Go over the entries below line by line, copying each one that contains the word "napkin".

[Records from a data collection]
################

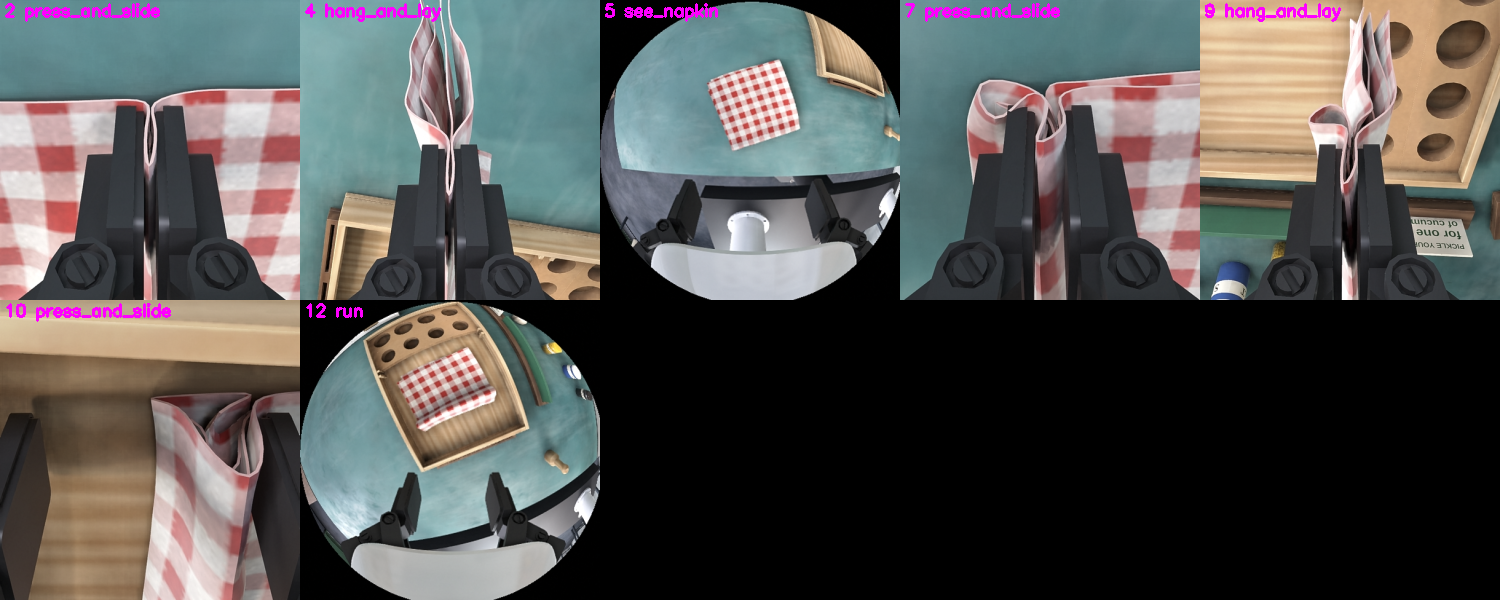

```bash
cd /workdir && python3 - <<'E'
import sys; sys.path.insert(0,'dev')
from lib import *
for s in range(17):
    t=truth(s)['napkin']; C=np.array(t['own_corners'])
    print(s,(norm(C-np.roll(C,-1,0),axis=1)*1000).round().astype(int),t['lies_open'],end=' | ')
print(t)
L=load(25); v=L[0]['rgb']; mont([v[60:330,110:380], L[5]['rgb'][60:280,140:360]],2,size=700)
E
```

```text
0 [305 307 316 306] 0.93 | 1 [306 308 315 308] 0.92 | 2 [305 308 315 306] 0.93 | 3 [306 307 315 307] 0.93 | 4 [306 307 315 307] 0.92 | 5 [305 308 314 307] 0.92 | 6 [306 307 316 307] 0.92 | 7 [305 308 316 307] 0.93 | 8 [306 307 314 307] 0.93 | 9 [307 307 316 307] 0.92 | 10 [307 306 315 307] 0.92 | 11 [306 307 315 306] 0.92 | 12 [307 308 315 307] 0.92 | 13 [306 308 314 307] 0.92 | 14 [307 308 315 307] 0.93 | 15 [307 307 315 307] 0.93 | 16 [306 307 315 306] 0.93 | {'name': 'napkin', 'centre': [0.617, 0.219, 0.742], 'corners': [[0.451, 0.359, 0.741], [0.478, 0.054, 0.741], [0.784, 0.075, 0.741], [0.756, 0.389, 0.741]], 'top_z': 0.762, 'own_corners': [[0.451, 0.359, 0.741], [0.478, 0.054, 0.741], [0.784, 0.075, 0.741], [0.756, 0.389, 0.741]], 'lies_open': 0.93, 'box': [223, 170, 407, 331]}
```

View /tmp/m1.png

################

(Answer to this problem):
    t=truth(s)['napkin']; C=np.array(t['own_corners'])
0 [305 307 316 306] 0.93 | 1 [306 308 315 308] 0.92 | 2 [305 308 315 306] 0.93 | 3 [306 307 315 307] 0.93 | 4 [306 307 315 307] 0.92 | 5 [305 308 314 307] 0.92 | 6 [306 307 316 307] 0.92 | 7 [305 308 316 307] 0.93 | 8 [306 307 314 307] 0.93 | 9 [307 307 316 307] 0.92 | 10 [307 306 315 307] 0.92 | 11 [306 307 315 306] 0.92 | 12 [307 308 315 307] 0.92 | 13 [306 308 314 307] 0.92 | 14 [307 308 315 307] 0.93 | 15 [307 307 315 307] 0.93 | 16 [306 307 315 306] 0.93 | {'name': 'napkin', 'centre': [0.617, 0.219, 0.742], 'corners': [[0.451, 0.359, 0.741], [0.478, 0.054, 0.741], [0.784, 0.075, 0.741], [0.756, 0.389, 0.741]], 'top_z': 0.762, 'own_corners': [[0.451, 0.359, 0.741], [0.478, 0.054, 0.741], [0.784, 0.075, 0.741], [0.756, 0.389, 0.741]], 'lies_open': 0.93, 'box': [223, 170, 407, 331]}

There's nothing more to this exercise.